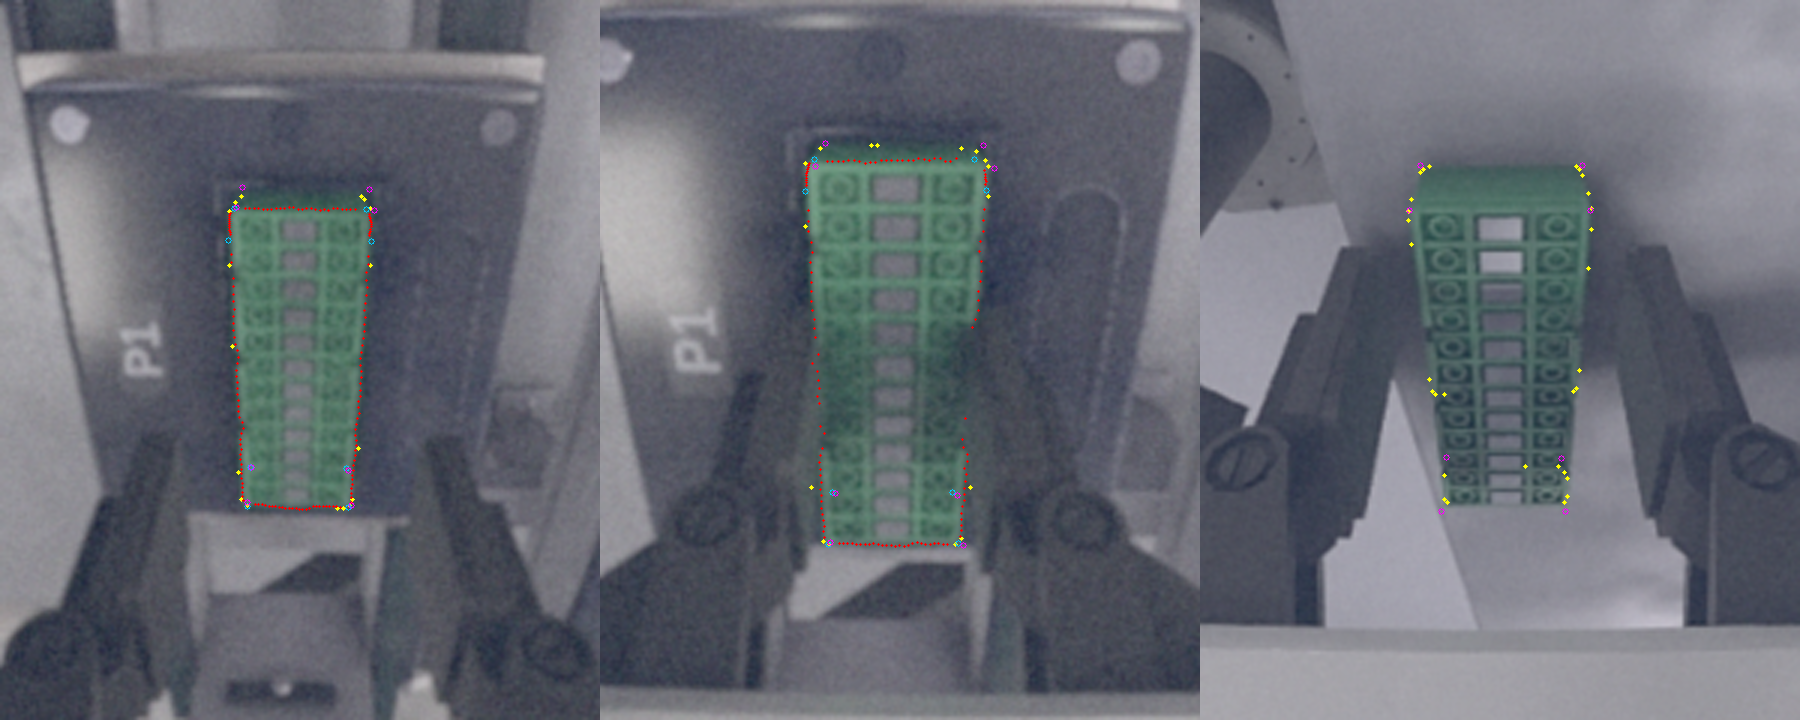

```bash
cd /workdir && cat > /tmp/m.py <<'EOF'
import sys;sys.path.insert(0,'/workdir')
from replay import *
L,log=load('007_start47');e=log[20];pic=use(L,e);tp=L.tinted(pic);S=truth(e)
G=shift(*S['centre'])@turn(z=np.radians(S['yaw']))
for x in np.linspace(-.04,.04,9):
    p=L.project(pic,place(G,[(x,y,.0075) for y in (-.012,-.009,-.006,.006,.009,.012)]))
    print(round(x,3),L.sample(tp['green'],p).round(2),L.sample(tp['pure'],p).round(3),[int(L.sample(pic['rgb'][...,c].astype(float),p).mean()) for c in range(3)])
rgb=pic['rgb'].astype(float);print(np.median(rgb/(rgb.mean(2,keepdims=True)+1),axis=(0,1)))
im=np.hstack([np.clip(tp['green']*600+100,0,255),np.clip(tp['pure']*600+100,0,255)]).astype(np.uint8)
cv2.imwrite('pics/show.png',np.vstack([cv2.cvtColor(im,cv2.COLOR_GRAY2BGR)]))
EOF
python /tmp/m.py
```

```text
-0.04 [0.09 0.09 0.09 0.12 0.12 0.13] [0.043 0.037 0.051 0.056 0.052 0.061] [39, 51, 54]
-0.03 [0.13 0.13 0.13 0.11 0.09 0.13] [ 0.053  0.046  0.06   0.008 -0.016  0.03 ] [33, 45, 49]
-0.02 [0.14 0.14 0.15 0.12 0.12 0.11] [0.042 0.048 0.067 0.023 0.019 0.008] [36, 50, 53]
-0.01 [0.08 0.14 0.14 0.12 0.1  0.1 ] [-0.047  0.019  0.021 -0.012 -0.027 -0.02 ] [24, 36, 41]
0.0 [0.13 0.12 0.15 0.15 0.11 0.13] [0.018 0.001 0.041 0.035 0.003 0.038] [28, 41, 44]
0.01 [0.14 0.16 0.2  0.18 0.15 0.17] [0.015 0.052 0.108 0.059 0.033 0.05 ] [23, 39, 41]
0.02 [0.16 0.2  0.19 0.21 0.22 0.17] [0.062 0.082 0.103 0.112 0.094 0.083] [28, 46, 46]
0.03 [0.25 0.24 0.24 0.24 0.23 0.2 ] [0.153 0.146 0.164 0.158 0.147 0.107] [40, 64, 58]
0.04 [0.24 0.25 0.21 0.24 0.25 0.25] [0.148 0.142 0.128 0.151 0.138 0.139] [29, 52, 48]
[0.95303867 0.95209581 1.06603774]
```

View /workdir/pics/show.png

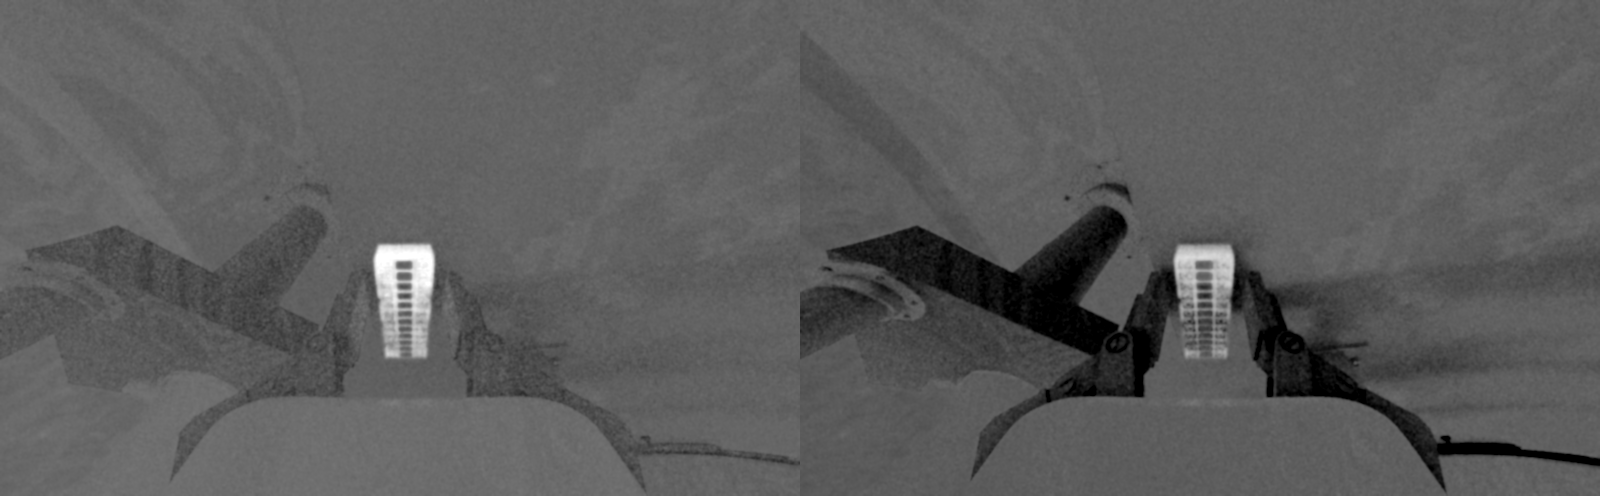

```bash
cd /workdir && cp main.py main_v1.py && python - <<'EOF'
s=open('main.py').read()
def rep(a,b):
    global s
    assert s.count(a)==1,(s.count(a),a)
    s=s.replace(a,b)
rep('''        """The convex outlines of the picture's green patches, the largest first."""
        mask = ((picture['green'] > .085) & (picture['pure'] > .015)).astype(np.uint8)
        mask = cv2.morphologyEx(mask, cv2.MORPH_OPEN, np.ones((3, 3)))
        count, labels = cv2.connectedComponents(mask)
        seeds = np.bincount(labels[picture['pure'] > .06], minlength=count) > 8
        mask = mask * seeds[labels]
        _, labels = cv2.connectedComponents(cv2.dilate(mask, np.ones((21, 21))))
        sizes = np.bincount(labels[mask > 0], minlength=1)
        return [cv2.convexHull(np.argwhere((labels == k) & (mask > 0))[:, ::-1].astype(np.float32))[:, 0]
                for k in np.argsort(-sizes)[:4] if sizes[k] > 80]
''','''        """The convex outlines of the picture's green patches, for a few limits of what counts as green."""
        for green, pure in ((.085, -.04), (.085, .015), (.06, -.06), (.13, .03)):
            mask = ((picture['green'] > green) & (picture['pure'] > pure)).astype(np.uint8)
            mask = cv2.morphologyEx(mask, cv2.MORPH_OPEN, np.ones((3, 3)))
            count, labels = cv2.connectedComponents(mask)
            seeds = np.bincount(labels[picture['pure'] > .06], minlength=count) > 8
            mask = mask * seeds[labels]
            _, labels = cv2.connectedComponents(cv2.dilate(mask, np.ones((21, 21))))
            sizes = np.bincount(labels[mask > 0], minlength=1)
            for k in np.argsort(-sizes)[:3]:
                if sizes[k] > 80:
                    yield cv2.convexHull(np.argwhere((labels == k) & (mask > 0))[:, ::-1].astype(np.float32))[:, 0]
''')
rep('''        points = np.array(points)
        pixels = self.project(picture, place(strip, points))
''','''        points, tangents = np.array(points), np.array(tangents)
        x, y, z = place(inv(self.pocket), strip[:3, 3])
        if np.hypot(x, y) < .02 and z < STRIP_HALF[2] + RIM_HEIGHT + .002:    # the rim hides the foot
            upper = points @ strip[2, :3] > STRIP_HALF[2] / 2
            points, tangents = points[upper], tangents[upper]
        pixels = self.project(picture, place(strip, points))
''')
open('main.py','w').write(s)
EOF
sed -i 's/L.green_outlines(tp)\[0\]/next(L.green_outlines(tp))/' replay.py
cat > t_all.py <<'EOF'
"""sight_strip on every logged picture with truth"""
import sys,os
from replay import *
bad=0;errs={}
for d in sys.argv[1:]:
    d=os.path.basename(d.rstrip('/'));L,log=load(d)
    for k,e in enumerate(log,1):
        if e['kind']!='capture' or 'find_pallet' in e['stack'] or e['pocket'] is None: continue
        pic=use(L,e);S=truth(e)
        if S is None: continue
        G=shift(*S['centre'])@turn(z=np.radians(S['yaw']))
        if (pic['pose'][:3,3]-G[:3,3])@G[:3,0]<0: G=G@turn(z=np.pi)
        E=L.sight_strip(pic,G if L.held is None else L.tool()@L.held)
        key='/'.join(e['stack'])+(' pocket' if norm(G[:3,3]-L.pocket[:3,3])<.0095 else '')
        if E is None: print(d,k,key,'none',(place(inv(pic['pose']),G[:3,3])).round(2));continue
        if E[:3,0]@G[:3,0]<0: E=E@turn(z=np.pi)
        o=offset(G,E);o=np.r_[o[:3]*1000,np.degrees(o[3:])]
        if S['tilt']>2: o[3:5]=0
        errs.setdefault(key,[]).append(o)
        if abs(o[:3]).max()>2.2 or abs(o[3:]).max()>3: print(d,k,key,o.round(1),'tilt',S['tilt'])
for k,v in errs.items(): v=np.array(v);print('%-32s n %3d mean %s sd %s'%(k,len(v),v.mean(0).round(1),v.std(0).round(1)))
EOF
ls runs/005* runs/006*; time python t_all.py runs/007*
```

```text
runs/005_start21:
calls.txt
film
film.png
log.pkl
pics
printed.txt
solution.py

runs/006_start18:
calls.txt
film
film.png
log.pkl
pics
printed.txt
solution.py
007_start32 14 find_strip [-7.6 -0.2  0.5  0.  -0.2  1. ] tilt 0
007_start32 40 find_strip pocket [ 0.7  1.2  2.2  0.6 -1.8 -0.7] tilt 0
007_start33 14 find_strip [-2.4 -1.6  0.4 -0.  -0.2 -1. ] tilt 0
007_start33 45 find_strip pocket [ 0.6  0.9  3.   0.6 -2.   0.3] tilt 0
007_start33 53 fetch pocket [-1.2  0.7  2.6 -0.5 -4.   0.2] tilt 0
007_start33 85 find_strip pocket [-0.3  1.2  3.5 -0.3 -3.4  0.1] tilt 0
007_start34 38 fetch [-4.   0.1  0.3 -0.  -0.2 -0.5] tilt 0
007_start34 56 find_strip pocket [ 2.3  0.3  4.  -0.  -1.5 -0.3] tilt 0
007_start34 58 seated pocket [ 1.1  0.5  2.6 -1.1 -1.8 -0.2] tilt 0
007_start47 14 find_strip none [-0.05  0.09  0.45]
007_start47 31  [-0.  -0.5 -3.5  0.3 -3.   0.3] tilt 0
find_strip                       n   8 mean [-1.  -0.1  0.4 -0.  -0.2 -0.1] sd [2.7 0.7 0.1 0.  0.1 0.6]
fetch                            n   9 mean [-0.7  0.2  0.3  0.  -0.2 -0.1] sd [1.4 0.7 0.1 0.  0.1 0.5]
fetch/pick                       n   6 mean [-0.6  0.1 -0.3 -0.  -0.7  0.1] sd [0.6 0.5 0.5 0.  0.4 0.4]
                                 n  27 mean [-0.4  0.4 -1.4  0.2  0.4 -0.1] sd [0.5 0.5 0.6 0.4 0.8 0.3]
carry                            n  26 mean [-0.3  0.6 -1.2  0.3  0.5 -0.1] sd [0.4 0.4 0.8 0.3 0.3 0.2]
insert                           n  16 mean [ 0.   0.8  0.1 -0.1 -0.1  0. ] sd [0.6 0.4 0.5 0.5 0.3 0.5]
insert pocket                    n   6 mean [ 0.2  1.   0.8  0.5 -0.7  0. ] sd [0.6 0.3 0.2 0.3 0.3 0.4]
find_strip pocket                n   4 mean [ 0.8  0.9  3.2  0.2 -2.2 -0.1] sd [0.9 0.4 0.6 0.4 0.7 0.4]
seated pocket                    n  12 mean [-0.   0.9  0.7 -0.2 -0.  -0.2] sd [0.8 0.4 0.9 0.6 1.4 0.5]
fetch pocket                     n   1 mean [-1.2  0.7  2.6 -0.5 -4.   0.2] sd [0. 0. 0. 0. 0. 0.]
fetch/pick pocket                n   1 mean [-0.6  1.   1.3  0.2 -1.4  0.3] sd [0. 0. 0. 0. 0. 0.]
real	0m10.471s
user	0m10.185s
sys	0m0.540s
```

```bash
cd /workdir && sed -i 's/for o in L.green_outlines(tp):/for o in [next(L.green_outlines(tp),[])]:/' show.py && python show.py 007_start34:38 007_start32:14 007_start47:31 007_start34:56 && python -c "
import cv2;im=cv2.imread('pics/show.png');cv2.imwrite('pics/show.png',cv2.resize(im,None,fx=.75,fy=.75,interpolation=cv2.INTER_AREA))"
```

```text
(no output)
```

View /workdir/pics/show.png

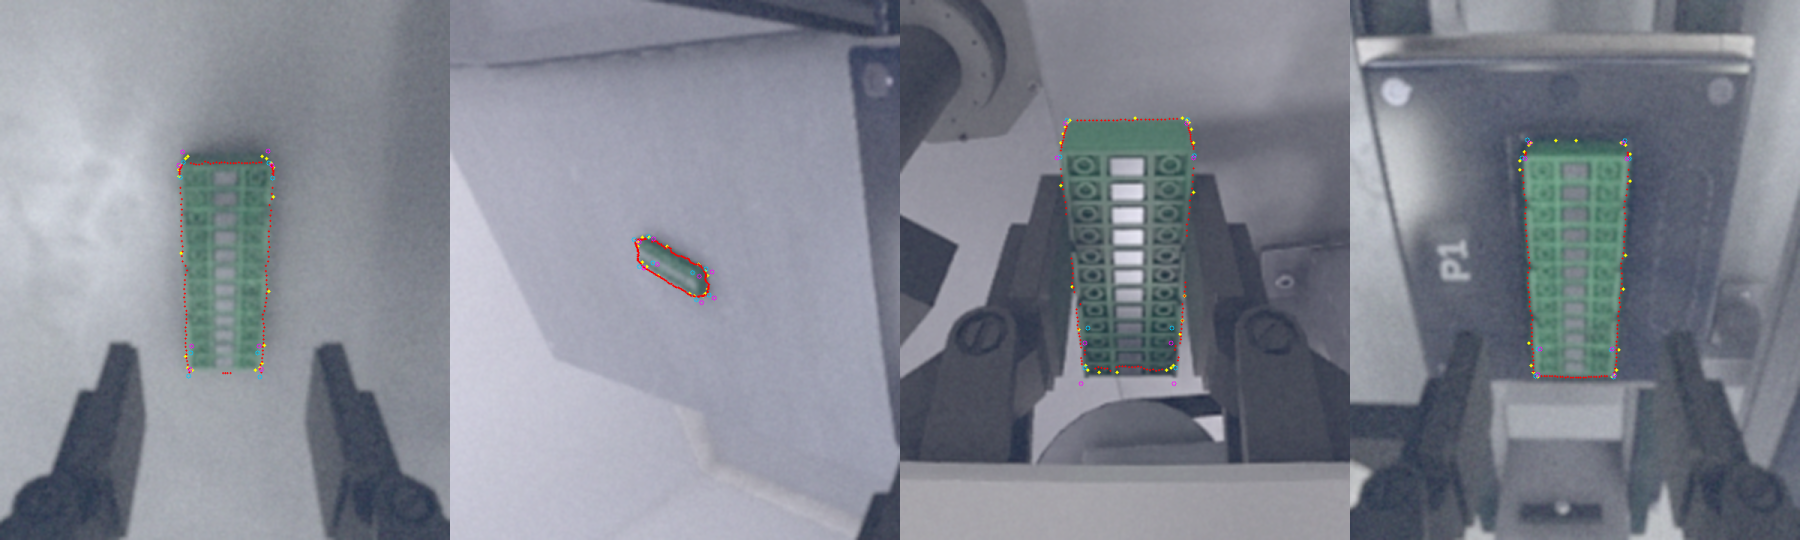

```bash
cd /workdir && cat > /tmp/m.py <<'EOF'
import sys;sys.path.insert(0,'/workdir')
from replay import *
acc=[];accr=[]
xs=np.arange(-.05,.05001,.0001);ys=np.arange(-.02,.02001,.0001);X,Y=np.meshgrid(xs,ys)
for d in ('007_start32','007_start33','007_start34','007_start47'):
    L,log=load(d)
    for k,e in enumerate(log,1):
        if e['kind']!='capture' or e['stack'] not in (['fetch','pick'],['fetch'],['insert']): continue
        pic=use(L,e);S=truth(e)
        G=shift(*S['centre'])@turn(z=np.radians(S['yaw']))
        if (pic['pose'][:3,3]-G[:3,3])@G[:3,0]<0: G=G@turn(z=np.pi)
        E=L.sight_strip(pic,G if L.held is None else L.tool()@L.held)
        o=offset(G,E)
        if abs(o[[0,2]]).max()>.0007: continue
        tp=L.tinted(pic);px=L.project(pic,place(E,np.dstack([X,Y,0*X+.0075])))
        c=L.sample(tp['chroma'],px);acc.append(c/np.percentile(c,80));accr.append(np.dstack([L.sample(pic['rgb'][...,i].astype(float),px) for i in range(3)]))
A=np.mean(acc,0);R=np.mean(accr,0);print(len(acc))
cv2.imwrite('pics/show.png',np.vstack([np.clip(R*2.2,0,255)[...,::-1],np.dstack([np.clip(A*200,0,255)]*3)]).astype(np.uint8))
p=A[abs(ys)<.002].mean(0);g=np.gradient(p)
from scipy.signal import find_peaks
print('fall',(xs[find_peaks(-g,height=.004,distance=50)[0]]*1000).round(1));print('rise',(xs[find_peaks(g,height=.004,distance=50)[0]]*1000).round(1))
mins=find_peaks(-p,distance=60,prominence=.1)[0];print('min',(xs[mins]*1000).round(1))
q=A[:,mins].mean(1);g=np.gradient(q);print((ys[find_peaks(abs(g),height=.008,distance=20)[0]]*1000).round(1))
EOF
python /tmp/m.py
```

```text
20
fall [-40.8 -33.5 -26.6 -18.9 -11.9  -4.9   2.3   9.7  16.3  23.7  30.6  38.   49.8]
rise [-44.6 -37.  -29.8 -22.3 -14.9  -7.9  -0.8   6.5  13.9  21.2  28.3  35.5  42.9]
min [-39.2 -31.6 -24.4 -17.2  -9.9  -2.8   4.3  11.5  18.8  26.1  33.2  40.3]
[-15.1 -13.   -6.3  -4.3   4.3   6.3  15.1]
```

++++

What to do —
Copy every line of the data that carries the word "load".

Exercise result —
L,log=load('007_start47');e=log[20];pic=use(L,e);tp=L.tinted(pic);S=truth(e)
    d=os.path.basename(d.rstrip('/'));L,log=load(d)
    L,log=load(d)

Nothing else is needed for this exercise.